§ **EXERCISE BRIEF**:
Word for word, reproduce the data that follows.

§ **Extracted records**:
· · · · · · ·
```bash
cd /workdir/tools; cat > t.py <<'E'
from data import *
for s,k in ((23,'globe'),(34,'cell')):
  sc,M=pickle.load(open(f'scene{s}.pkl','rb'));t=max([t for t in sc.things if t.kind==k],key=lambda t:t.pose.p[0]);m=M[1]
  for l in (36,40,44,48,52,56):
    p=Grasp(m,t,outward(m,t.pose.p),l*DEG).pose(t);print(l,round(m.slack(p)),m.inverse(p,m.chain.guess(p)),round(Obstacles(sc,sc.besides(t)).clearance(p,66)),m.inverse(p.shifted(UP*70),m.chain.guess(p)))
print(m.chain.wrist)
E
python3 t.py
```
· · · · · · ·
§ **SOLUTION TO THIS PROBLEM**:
```bash
cd /workdir/tools; cat > t.py <<'E'
from data import *
for s,k in ((23,'globe'),(34,'cell')):
  sc,M=pickle.load(open(f'scene{s}.pkl','rb'));t=max([t for t in sc.things if t.kind==k],key=lambda t:t.pose.p[0]);m=M[1]
  for l in (36,40,44,48,52,56):
    p=Grasp(m,t,outward(m,t.pose.p),l*DEG).pose(t);print(l,round(m.slack(p)),m.inverse(p,m.chain.guess(p)),round(Obstacles(sc,sc.besides(t)).clearance(p,66)),m.inverse(p.shifted(UP*70),m.chain.guess(p)))
print(m.chain.wrist)
E
python3 t.py
```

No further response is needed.